2nd Daimyō of Aizu Domain
- In office 1681–1731
- Monarchs: Shōgun Tokugawa Ietsuna; Tokugawa Tsunayoshi;
- Preceded by: Hoshina Masayuki
- Succeeded by: Matsudaira Masakata

Personal details
- Born: February 1, 1647
- Died: November 12, 1681 (aged 34)
- Spouse(s): Kuma, daughter of Maeda Toshitsune of Kaga Domain
- Parent: Hoshina Masayuki (father);

= Hoshina Masatsune =

Hoshina Masatsune (保科 正経) was the 2nd daimyō of Aizu Domain in Mutsu Province, Japan (modern-day Fukushima Prefecture).
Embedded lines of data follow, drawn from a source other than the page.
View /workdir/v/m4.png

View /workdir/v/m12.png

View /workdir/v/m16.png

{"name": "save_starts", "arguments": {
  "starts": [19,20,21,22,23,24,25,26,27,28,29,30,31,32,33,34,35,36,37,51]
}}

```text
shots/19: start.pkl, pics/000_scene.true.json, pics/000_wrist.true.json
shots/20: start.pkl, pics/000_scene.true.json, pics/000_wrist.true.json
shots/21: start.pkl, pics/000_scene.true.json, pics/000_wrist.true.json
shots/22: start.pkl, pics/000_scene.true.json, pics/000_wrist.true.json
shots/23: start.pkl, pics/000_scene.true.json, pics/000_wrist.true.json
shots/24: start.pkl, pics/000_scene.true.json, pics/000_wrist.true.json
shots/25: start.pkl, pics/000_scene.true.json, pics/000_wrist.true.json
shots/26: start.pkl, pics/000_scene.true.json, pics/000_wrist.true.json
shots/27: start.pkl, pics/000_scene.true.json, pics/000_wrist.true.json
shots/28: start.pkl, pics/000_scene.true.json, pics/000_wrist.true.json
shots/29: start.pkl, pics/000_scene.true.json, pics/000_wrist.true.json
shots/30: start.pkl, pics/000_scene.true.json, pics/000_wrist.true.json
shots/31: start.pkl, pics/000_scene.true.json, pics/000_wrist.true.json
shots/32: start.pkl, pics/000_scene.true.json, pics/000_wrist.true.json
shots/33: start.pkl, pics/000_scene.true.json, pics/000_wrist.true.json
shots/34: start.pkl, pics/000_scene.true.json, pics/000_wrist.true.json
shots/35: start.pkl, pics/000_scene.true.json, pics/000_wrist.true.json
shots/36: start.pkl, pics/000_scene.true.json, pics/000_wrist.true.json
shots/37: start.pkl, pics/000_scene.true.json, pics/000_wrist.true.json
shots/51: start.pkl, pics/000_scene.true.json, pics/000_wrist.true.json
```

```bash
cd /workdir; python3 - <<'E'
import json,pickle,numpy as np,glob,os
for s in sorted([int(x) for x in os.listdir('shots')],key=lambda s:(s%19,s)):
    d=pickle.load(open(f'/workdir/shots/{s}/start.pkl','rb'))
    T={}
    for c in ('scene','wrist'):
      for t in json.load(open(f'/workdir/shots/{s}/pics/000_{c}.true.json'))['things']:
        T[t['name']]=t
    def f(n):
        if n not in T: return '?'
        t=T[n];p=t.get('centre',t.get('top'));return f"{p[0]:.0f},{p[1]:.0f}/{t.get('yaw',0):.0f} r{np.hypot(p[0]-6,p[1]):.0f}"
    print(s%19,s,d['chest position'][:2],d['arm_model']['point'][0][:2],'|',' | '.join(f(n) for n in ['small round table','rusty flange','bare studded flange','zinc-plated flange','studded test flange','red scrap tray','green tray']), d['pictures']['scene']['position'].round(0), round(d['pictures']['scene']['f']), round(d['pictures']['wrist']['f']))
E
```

His courtesy title was Chikuzen-no-kami and Jijū, and his Court rank was Senior Fourth Rank, Lower Grade.

==Biography==
Masatsune was the fourth son of Hoshina Masayuki and became daimyō in 1669 on the retirement of his father. He understood the construction of his father's monumental grave at Hanitsu Jinja in Inawashiro in 1675. He is also known for reviving the Oyaku-en, a medicinal herbs garden which had been established by the Ashina clan during their tenure over Aizu. However, his tenure was a constant struggle against the machinations of his mother, Shoko-in (1620-1691), who wielded a strong influence and promoted less-than-qualified relatives to various high posts, including that of karō. He was married to a daughter of Maeda Toshitsune of Kaga Domain, but had only one daughter. He adopted his younger brother, Matsudaira Masakata as his heir and died in 1681.